Right, the OSError is documented, which is why turning it into a ValueError would be a breaking change. We need an InspectError to mediate the transition from an OSError to something else.

Yeah, None values in OSError are a bug: see #101601. Nonetheless, as Kirill said in the PR, the semantic use of OSError is incorrect here – it should be reserved for operating system related failures.

Any final objections?

Just trying to understand the plan, is your new InspectError planned to be a subclass of OSError forever?

Yeah, but not the properties. The definition would look something like this (at least on typeshed):

class InspectError(OSError):
    @property
    @deprecated("InspectError.errno is deprecated and will be removed in Python 3.16")
    def errno(self) -> None: ...

    @property
    @deprecated("InspectError.strerror is deprecated and will be removed in Python 3.16")
    def strerror(self) -> None: ...

Although, we could potentially remove the OSError subclass at some point, but I’m not sure how we would deprecate that.

If you mean that in general OSError exceptions having errno set to None is a bug, then FWIW that’s the opposite of my interpretation of the docs? They explicitly show two forms of constructor and state the first one sets attributes to None.
For the same reason, I think if InspectError is a subclass then the deprecated properties couldn’t be removed without dropping OSError as base class, since this would violate typical expectations.

I didn’t think about this, so I retract my previous point — we very much should plan to remove the subclass, I’m just not too sure what the deprecation period would look like.

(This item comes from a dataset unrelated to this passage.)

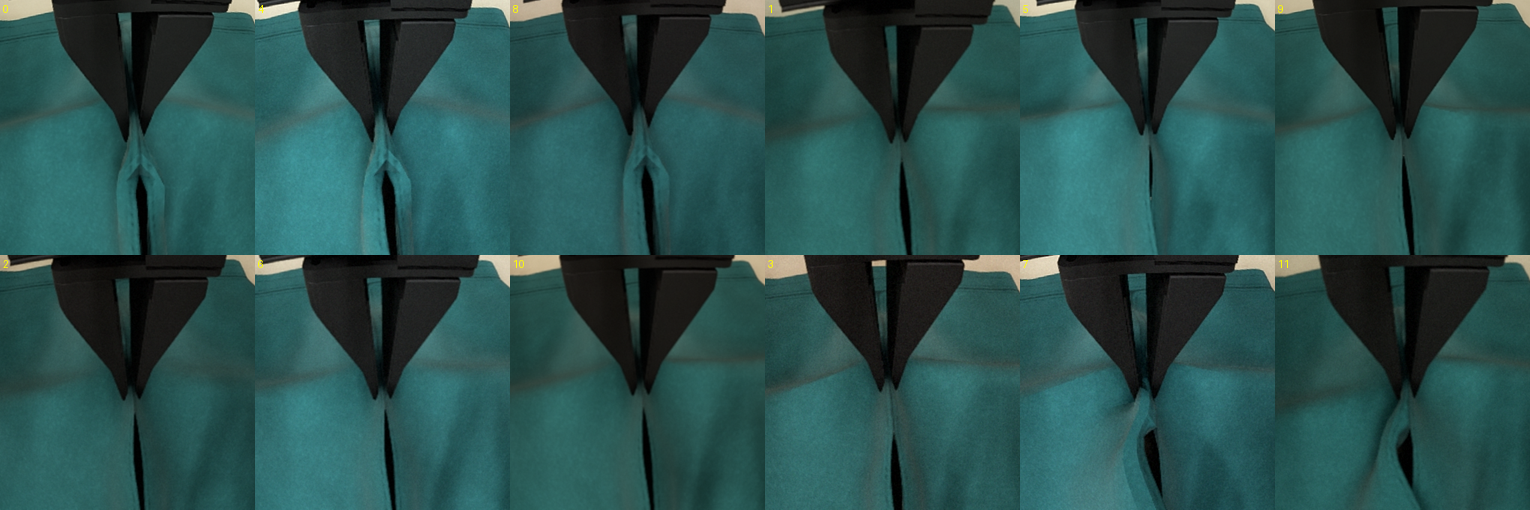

Theoretically, by adding InspectError, we could hope to rely on people not catching OSError in the future, but I’m not aware of any way to explicitly deprecate that.

If except would actually use __subclasscheck__, it would potentially be possible by adding a custom metaclass for OSError that raises a deprecation warning. But that is probably not going to happen because of concerns about performance.

We for sure can’t add a deprecation warning without C code modifications (it would also be possible to add special code to except statement), but I doubt that this will happen. The core devs will have to decide if this is an acceptable break of the deprecation policy.